Is Traverse production ready?
Traverse v0.7.0 is functionally stable for the local placement target, but a security and permanence audit found dangerous defaults that mean the framework should be treated as pre-production for anything network-facing. The local runtime and contract validation are solid. The CLI's HTTP server and the MCP server currently have real authentication gaps. The project is also pre-1.0, so minor version bumps can include breaking API changes. Pin your version and read the changelog before upgrading.
What is stable today
- Local placement target — runs WASM capabilities in the local process
- Contract validation — preconditions and postconditions against JSON Schema
- The traverse CLI — capability registration, invocation, and trace inspection (local use; the HTTP serve mode has known gaps, see below)
- The MCP server — tools/list and tools/call for AI agent integration, trusted as a local IDE child process only (no auth boundary, see below)
- Trace artifacts — every execution is recorded and inspectable
- The governing spec model — linking contracts to source documents
What is still maturing
- Browser, edge, cloud, and AI pipeline placement targets — in development
- Hosted registry — not yet available
- Language SDKs for Python, TypeScript, Go — planned
- Streaming output — not yet supported
- JWT verification, Sigstore verification, and MCP authentication — implemented as insecure defaults or stubs today, not yet real. Ed25519 artifact signing does work.
Known security gaps
A framework-wide audit (July 2026) found the following before recommending any network exposure:
- The HTTP server defaults to Development mode and never forces Production; unsigned artifacts are allowed to run.
- JWT identity is parsed from the base64 payload only — there is no signature or JWKS verification, so a forged token is accepted.
- The MCP stdio server has no authentication at all. Anything that can write to its stdin can execute capabilities and read full execution traces.
- Sigstore artifact verification is currently a stub that always reports "verified" rather than performing real verification.
None of this affects the local runtime itself — WASM sandboxing and contract validation are unaffected. It affects anything that exposes the HTTP API or the MCP server beyond a fully trusted local process. Read the full security audit for severity, file locations, and the remediation roadmap.
How to evaluate readiness for your use case
If you need the local target only — running contracts on one machine, exposing capabilities to an AI agent via MCP — then Traverse is ready for that today. The core execution model is solid. The things still in progress are around the broader deployment surface, not the fundamental runtime behavior.
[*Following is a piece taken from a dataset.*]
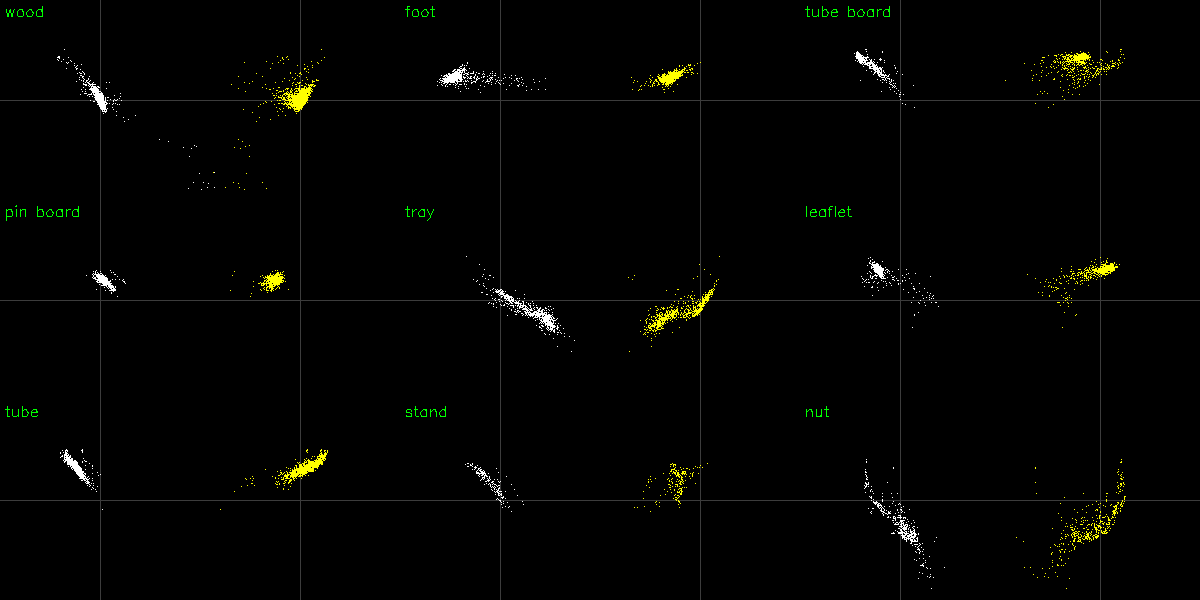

If you need to deploy capabilities to the browser or cloud, or if you need a hosted registry your team can share, those features are not there yet. You would be building ahead of the stable surface and accepting more churn.
The pre-1.0 caveat
Pre-1.0 means Enrico can change APIs between minor versions if the design requires it. In practice, the contract format and core runtime behavior have been stable across recent releases. The parts that change are the edges — new placement targets bring new APIs, and those settle as the targets mature. Follow the changelog and the roadmap to stay informed.